Originally Posted By: Georgia Bulldogs
One big red flag to me.

The affair she had the end of last summer was with a co-worker.

You claim she ended it, but does she/did she continue to work with the guy?

Did she continue to travel with the guy?


We're both military so there's no choice. If I tell the other spouse, I can't control what she will do with the information. She could end both their careers. The OM knows I know everything and in my wife's no-contact letter she told him if he talks to her I will ruin their careers. OM leaves the unit in a couple months. He has a young child he is fearful of losing. At many times I have been angry and wanted to go nuclear and just tell everyone, but ending my WAW's career would ensure I would never see her again. My mother has tried to convince me that I would feel terrible if I took this route. I'm not considering it, but I'm not going to tell you it hasn't crossed my mind.

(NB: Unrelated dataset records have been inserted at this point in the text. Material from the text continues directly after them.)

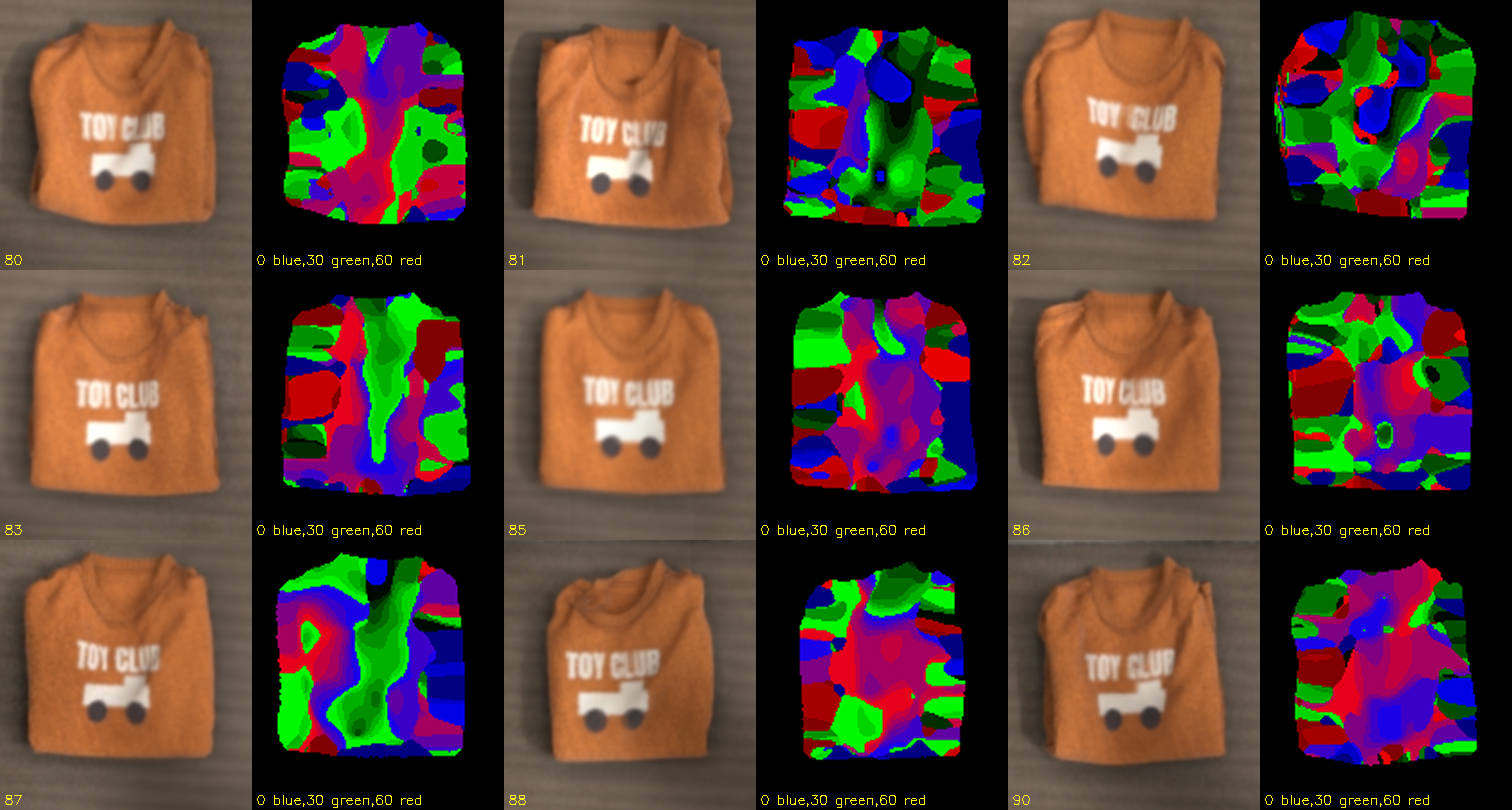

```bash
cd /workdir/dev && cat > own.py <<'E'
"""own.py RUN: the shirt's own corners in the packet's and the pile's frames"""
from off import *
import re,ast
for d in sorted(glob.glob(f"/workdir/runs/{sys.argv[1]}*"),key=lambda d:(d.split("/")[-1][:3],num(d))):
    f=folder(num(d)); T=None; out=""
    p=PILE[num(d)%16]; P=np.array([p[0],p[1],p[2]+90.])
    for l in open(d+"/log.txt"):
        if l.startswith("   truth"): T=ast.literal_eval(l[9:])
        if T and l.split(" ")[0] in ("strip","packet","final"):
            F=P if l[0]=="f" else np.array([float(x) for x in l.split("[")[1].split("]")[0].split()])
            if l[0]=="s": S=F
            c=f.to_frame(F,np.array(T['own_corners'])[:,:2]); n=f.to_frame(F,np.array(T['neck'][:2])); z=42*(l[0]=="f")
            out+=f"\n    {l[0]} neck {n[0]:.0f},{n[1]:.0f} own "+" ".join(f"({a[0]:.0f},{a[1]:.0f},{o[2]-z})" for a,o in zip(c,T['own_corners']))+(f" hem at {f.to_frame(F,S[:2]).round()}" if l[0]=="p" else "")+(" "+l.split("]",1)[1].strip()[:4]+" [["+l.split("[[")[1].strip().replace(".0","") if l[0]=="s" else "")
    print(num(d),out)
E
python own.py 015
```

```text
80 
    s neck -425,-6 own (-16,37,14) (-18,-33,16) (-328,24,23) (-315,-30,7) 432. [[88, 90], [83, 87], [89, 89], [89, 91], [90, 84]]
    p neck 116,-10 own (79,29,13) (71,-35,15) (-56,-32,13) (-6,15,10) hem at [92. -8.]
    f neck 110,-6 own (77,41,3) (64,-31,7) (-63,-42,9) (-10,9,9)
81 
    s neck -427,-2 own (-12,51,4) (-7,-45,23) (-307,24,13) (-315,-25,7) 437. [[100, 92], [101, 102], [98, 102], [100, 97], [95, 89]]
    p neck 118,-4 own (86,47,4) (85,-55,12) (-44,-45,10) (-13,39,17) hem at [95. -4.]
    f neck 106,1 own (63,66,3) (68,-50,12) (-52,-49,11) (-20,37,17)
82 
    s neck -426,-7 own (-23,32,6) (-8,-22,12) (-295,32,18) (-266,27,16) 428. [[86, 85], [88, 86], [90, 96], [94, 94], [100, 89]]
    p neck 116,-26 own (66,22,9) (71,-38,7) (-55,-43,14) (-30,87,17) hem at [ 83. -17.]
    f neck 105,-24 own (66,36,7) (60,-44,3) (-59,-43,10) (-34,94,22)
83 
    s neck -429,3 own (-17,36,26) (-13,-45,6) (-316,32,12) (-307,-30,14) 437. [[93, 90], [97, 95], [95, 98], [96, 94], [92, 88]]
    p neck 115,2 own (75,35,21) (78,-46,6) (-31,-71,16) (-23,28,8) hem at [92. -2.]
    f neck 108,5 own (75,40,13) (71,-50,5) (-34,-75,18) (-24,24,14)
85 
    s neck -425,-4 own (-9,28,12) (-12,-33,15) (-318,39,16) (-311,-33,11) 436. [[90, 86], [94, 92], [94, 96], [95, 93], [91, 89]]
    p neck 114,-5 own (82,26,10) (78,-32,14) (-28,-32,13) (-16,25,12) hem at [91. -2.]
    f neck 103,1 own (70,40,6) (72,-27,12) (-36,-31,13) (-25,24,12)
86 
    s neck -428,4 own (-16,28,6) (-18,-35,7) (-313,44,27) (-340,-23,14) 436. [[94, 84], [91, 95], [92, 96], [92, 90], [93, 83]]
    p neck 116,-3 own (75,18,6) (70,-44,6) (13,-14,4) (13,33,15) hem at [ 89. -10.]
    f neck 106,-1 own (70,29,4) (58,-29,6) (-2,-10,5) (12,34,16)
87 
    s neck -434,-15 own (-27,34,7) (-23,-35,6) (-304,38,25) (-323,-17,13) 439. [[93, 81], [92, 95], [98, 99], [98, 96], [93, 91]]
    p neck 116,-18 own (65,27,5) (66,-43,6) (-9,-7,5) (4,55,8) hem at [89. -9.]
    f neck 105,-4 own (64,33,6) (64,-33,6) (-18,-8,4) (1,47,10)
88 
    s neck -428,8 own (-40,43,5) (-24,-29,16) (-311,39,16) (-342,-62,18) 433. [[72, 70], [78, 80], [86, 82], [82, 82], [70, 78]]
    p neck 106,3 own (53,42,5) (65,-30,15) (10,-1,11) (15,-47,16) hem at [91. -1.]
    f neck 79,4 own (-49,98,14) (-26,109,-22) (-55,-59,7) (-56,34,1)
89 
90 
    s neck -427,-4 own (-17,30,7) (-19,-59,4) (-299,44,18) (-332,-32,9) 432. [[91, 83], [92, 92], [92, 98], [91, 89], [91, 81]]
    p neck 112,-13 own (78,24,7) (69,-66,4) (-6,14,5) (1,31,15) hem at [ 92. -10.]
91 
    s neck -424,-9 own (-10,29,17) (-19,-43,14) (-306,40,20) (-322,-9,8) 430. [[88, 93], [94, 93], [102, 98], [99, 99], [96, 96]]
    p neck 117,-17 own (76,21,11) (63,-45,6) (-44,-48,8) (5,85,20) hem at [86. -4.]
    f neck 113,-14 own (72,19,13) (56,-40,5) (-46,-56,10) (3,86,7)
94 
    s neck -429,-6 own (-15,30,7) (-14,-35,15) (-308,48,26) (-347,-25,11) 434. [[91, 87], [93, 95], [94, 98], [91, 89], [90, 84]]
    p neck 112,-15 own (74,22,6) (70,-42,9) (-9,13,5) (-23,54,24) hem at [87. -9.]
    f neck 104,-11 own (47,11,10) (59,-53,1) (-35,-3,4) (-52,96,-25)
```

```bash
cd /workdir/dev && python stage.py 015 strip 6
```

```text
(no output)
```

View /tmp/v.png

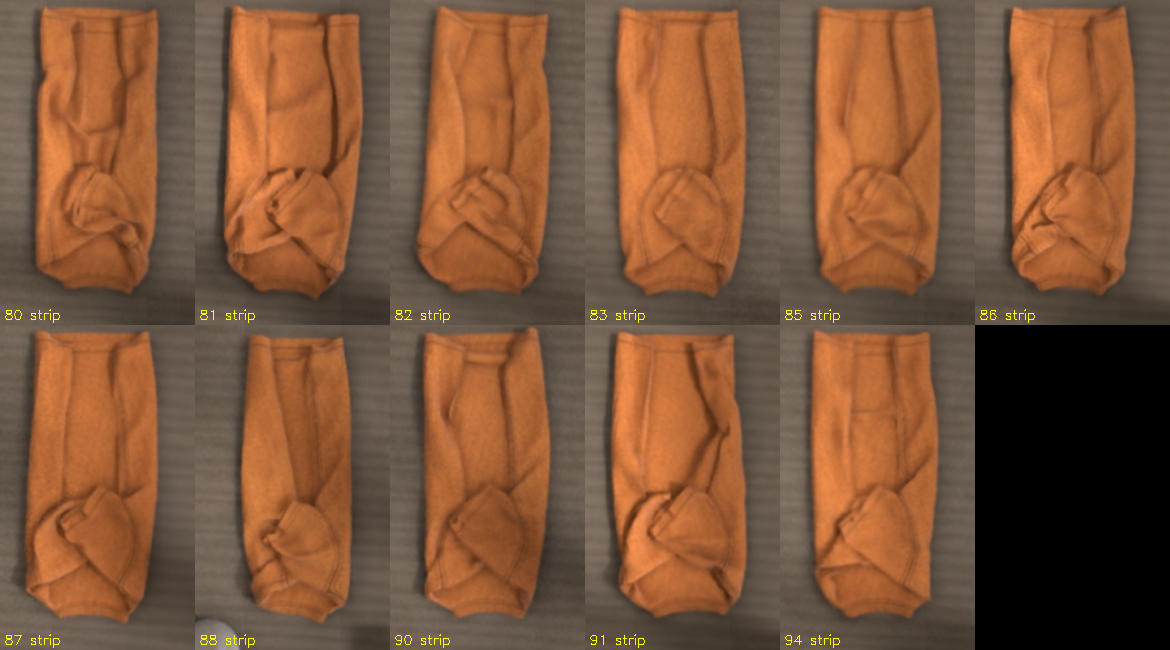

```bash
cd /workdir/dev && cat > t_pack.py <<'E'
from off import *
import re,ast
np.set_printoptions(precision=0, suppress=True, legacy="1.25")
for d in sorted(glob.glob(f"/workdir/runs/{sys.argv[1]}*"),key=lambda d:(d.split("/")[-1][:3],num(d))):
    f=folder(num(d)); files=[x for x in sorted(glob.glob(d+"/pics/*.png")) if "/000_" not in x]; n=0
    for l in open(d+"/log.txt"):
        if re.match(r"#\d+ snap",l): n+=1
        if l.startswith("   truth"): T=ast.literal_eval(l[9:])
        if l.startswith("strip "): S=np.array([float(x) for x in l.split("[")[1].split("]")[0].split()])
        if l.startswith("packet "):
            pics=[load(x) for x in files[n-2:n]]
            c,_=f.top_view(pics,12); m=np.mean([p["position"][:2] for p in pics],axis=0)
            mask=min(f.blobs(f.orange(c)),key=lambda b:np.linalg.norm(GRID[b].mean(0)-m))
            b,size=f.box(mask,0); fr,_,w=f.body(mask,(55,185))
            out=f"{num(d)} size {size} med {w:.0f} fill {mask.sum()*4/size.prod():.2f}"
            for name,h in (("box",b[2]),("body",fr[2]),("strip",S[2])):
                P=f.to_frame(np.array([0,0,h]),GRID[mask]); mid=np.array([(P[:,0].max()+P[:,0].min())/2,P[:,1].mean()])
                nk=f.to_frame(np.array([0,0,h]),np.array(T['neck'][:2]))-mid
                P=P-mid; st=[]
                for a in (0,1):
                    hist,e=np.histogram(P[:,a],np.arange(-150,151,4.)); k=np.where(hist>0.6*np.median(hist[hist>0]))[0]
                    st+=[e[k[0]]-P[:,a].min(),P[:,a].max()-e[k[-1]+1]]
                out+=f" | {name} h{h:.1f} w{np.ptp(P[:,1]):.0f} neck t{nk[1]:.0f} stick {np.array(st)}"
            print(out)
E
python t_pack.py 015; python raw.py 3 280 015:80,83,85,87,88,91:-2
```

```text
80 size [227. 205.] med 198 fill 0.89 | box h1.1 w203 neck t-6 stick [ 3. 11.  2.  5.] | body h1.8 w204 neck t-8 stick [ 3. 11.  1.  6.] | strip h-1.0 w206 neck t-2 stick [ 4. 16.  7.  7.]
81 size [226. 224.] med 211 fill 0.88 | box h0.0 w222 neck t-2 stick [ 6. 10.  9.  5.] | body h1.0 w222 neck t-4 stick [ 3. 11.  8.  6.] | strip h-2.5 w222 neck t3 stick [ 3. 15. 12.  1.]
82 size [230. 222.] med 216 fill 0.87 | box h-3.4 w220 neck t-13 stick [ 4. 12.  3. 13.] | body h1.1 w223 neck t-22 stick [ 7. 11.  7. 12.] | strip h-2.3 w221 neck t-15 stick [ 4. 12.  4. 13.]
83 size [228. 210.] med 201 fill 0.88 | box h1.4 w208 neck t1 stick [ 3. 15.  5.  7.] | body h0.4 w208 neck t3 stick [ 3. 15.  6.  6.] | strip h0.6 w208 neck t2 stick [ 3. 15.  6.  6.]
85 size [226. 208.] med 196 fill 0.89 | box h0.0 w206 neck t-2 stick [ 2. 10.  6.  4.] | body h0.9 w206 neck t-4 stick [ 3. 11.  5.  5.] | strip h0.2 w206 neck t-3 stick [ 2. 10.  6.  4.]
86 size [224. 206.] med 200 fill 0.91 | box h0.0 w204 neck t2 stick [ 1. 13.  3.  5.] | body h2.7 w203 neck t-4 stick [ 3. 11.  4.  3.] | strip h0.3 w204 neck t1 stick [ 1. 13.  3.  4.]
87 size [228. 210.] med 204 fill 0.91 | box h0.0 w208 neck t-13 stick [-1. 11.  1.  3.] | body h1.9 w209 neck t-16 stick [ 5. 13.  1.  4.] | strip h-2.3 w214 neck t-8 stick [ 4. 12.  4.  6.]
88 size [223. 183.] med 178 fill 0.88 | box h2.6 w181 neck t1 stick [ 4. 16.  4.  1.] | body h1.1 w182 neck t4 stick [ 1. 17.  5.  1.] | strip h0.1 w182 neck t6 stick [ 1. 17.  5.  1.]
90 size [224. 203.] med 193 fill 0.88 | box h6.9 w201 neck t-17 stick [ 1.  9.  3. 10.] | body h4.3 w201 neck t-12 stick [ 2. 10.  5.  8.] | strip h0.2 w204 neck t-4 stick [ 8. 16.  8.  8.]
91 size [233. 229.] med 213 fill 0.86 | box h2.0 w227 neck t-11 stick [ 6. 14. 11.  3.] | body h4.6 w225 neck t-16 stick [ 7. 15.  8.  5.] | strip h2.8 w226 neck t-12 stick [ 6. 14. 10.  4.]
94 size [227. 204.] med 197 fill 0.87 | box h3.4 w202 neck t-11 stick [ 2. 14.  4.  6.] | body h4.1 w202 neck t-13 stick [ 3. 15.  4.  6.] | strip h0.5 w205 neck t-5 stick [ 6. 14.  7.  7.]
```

My WAW had convinced herself she was in love with OM, convinced herself that he was some ideal father figure, but realized afterwards how stupid she had been. But I believe she ended up having to justify he affair to herself and convinced herself that my prior problems were the cause and, thus, she just doesn't have those butterflies anymore.

Quote:

Because you are both Christians, you should be talking to and getting support from your Pastor too.


I emailed our pastor two months ago to ask for a list of therapists they recommend (our pastor doesn't do counseling himself, it seems). She flipped out and told me she didn't want our church involved until we both decided together. I believe she initially thought I had talked to the pastor about our problem rather than just seeking a list of counselors.


My best friend believes I should take her up on the offer for coffee, if not in two days then this weekend or next week perhaps. He knows she is a very strong woman and wants a strong husband (who I was before the depression, I suppose). He believes I should go in there and tell her we have something worth saving and that I'm not gonna let her give up on it with out a fight, that the marriage counselor was a joke and we need to remember how to talk like adults and figure this out, that she needs to stop running away and we're gonna work out the all the little issues we had. That we have something special and she isn't going to ruin it because she is scared to talk, and that I need to start acting like the strong husband I was and want to be once again. Essentially he thinks I need to be strong and tell her we're going to work through it and when ever she is ready I will help her move back in. Then ask if she has any questions, excuse myself, and leave.

She expects me to show up wimper and cry, ask why and beg. That will be her wall and defence plan, but my friend suggests that I go in swinging because she is a strong woman but she wants a strong man.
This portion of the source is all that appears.